Ahora que Alemania ha revivido, el Banco Central tiene que hacer más estricto el acceso al dinero, una medida mucho menos popular, pero en línea con lo que los diseñadores de la unión monetaria esperaban sería la parte difícil: administrar la medicina al resto de Europa. Eso ha avivado los temores de que apenas comenzaría el proceso por el cual los políticos y europeos comunes culpen al euro.


Sin embargo, algunos observadores ven fortaleza en la diversidad, en el largo plazo.


“Me gustan estas disparidades porque distribuyen los riesgos”, dijo Daniel Gros, director del Centro de Estudios sobre Política Europea en Bruselas. “Si se tuviera una España gigantesca” —donde estuviera reventando una burbuja de propiedades— “estaríamos en un lío enorme”.


No obstante, es posible que la política monetaria del Banco parezca que no encaja bien por momentos, en especial ahora, con los incrementos en los precios de los alimentos y los energéticos. El Banco Central Europeo podría terminar aumentando las tasas de interés, una política muy conveniente para la próspera Alemania, aun mientras el crecimiento atenuado disminuye los riesgos de inflación en otras zonas del euro. En efecto, una política monetaria más estricta en medio de economías que se contraen en muchos países podría empeorar cualquier desaceleración, lo que tiene el potencial de provocar protestas entre los ciudadanos rebeldes de Europa.
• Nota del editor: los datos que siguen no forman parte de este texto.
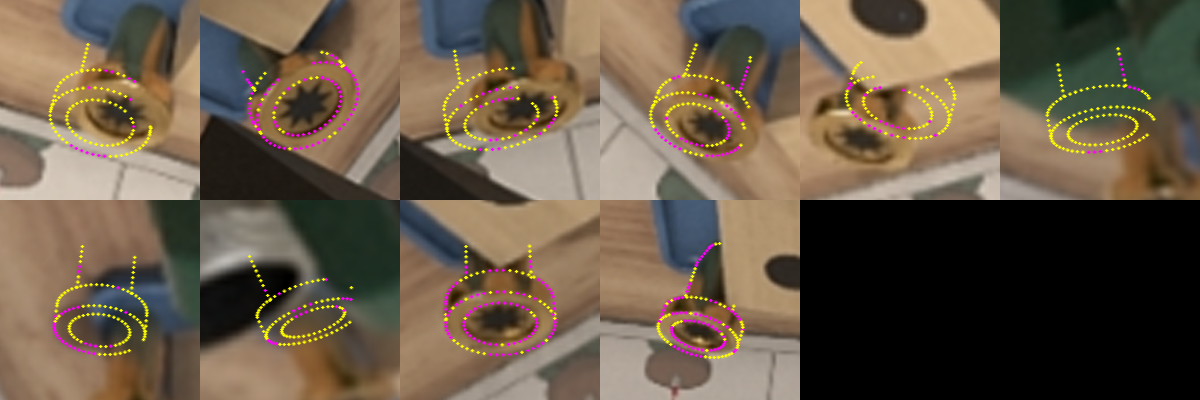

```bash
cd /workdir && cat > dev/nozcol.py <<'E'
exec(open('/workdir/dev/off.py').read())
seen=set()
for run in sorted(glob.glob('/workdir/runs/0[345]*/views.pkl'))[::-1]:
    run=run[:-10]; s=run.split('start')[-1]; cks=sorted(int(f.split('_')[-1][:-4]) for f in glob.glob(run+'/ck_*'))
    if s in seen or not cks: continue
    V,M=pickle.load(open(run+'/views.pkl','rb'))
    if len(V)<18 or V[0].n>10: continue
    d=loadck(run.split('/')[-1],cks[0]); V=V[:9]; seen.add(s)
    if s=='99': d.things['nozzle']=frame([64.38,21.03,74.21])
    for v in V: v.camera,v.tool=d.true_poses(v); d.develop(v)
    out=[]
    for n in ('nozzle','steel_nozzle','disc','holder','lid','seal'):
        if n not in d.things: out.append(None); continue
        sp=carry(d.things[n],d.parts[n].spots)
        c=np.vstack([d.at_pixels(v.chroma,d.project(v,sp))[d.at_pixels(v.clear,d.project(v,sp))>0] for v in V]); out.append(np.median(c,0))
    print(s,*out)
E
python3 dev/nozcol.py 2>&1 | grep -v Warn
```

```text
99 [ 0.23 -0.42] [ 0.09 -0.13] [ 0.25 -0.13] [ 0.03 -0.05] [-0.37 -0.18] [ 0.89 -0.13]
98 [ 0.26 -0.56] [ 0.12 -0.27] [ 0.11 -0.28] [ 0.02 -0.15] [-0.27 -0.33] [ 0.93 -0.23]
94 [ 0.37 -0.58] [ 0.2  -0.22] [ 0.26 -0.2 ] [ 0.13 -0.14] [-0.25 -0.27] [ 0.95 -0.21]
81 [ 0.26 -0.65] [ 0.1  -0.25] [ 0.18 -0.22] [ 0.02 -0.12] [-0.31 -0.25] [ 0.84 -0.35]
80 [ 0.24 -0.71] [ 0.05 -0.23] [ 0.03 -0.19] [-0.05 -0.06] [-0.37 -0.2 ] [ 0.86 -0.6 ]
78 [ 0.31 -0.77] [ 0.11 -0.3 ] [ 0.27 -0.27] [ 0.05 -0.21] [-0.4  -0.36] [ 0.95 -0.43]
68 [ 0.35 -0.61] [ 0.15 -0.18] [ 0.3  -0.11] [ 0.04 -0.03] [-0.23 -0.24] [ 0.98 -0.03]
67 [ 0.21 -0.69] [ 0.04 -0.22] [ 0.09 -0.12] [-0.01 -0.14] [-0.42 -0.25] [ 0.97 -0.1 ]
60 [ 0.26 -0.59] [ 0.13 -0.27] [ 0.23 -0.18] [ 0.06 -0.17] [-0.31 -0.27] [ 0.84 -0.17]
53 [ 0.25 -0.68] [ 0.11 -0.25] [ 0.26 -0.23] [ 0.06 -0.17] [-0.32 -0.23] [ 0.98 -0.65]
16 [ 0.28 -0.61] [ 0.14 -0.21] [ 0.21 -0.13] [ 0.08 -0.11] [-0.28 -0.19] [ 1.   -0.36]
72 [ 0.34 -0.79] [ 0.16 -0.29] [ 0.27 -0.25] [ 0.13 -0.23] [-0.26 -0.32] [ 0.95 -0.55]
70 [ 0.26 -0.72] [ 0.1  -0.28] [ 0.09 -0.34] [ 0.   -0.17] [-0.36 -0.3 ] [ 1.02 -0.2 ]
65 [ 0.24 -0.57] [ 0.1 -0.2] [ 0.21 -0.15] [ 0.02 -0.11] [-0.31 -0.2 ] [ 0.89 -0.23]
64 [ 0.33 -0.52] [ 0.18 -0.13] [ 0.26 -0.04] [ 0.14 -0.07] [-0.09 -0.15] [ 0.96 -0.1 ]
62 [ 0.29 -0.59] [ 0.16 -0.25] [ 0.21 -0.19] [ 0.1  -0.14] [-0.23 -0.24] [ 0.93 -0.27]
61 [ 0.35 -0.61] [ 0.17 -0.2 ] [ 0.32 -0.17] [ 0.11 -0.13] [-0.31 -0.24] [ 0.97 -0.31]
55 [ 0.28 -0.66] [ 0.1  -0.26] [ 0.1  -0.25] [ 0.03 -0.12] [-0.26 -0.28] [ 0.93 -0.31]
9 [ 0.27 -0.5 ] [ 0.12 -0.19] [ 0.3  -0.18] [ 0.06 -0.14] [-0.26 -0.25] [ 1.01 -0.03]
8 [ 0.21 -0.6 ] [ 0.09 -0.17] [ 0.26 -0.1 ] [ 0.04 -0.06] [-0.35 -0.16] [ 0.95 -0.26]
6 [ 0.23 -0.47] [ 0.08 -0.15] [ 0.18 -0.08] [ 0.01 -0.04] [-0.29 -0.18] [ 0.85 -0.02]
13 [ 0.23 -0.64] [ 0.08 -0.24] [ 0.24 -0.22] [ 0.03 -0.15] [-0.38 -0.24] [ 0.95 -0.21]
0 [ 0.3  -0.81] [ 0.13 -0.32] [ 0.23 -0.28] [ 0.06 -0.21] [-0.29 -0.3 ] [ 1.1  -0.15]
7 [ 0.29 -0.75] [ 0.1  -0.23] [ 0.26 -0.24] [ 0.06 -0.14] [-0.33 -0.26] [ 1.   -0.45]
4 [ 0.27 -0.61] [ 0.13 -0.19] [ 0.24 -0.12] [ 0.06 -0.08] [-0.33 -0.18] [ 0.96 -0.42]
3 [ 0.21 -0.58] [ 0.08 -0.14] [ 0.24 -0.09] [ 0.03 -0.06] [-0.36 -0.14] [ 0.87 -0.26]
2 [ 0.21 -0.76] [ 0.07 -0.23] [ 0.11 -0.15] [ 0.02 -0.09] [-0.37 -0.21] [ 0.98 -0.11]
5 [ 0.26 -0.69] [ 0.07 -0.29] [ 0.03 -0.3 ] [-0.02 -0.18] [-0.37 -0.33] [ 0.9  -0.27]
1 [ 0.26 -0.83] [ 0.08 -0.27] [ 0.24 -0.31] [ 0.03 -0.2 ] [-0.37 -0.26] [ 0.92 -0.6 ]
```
La respuesta de Trichet a este dilema es que el Banco Central diseña políticas con base en datos del área del euro en su conjunto. El Banco no trata de sincronizar a Alemania y España, como no lo hace la Reserva Federal con Nueva York y California para que tengan el mismo ciclo económico.


Trichet dice que cerrar las fisuras en la zona del euro exige cambios estructurales que podrían estimular el crecimiento y generar menos inflación. Y esas tareas tienen muchísimo más qué ver con las otrora capitales imperiales —París, Lisboa, Madrid, Roma y Berlín— que con el Banco Central en Fráncfort.


“Es en este dominio en el que se necesita más el valor de los líderes”, dijo Trichet, “ya sea que se tenga una sola moneda o no”.